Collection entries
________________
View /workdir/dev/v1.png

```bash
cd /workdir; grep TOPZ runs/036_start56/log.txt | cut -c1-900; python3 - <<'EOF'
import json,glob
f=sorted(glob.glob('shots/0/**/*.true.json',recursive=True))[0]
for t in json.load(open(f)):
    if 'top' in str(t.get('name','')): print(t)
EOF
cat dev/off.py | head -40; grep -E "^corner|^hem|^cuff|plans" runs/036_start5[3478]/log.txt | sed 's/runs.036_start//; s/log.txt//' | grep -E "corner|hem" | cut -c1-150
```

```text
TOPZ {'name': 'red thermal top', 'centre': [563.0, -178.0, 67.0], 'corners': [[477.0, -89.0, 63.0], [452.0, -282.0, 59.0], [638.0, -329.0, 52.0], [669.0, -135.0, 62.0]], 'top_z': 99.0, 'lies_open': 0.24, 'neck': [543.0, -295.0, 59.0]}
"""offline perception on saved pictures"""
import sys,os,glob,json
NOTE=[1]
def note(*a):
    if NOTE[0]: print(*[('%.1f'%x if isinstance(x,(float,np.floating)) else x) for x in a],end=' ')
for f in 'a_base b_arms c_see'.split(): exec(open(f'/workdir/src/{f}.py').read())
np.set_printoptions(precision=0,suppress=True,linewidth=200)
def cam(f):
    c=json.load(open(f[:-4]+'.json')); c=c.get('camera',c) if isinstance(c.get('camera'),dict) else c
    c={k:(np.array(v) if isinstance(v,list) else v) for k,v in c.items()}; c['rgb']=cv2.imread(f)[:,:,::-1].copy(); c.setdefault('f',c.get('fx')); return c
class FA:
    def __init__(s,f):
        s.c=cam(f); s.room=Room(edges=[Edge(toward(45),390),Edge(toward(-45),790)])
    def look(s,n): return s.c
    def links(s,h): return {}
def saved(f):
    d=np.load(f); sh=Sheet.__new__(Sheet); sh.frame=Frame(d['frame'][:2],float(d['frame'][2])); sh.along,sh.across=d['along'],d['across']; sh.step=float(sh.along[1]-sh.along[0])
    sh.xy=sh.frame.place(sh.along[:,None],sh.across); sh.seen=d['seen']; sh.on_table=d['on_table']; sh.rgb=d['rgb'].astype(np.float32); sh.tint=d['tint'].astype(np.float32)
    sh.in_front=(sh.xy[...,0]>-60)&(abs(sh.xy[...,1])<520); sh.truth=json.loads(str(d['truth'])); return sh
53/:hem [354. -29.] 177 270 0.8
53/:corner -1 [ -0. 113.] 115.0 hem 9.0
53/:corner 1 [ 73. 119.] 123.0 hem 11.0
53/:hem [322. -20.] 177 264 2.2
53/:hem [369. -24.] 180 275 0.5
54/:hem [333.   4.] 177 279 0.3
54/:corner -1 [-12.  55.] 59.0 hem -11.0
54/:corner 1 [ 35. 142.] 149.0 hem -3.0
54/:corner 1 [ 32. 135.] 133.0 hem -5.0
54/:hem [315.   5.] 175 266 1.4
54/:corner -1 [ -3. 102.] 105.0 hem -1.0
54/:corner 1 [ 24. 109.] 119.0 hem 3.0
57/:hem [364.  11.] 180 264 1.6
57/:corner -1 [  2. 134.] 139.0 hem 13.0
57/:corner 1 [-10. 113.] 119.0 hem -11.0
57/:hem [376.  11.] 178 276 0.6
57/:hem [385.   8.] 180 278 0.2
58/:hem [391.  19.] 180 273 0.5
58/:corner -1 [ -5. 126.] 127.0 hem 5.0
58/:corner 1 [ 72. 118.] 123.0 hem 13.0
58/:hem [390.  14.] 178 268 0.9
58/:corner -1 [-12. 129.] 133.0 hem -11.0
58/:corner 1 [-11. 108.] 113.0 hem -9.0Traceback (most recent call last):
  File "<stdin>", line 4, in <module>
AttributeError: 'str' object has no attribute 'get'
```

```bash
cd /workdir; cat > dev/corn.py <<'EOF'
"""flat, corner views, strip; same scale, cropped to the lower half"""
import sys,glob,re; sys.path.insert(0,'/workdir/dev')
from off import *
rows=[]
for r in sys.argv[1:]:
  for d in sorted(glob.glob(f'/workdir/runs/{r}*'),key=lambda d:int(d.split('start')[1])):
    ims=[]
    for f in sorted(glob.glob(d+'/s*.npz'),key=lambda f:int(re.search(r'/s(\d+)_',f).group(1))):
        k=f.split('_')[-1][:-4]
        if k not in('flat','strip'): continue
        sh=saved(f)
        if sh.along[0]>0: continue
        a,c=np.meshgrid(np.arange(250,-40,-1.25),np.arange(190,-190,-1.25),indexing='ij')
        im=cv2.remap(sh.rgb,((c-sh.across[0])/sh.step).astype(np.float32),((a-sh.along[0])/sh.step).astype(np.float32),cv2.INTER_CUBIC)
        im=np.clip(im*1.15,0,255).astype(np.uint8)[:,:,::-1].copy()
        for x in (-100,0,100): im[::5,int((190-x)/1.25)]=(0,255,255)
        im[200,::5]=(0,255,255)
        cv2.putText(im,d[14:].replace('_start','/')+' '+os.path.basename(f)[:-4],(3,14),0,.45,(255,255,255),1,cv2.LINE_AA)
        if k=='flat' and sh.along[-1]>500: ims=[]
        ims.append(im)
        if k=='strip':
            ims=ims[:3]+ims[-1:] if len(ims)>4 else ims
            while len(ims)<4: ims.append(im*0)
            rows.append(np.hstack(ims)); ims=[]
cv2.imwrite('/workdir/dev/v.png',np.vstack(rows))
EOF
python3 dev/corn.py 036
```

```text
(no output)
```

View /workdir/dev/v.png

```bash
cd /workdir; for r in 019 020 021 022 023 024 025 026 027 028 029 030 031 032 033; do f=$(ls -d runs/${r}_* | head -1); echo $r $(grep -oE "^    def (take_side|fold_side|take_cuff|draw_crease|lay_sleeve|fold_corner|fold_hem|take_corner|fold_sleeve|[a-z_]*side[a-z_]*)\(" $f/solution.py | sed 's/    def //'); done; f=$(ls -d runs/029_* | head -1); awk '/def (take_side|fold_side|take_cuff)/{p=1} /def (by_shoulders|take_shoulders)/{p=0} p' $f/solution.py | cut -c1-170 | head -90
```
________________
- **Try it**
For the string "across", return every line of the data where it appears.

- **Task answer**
    d=np.load(f); sh=Sheet.__new__(Sheet); sh.frame=Frame(d['frame'][:2],float(d['frame'][2])); sh.along,sh.across=d['along'],d['across']; sh.step=float(sh.along[1]-sh.along[0])
    sh.xy=sh.frame.place(sh.along[:,None],sh.across); sh.seen=d['seen']; sh.on_table=d['on_table']; sh.rgb=d['rgb'].astype(np.float32); sh.tint=d['tint'].astype(np.float32)
        im=cv2.remap(sh.rgb,((c-sh.across[0])/sh.step).astype(np.float32),((a-sh.along[0])/sh.step).astype(np.float32),cv2.INTER_CUBIC)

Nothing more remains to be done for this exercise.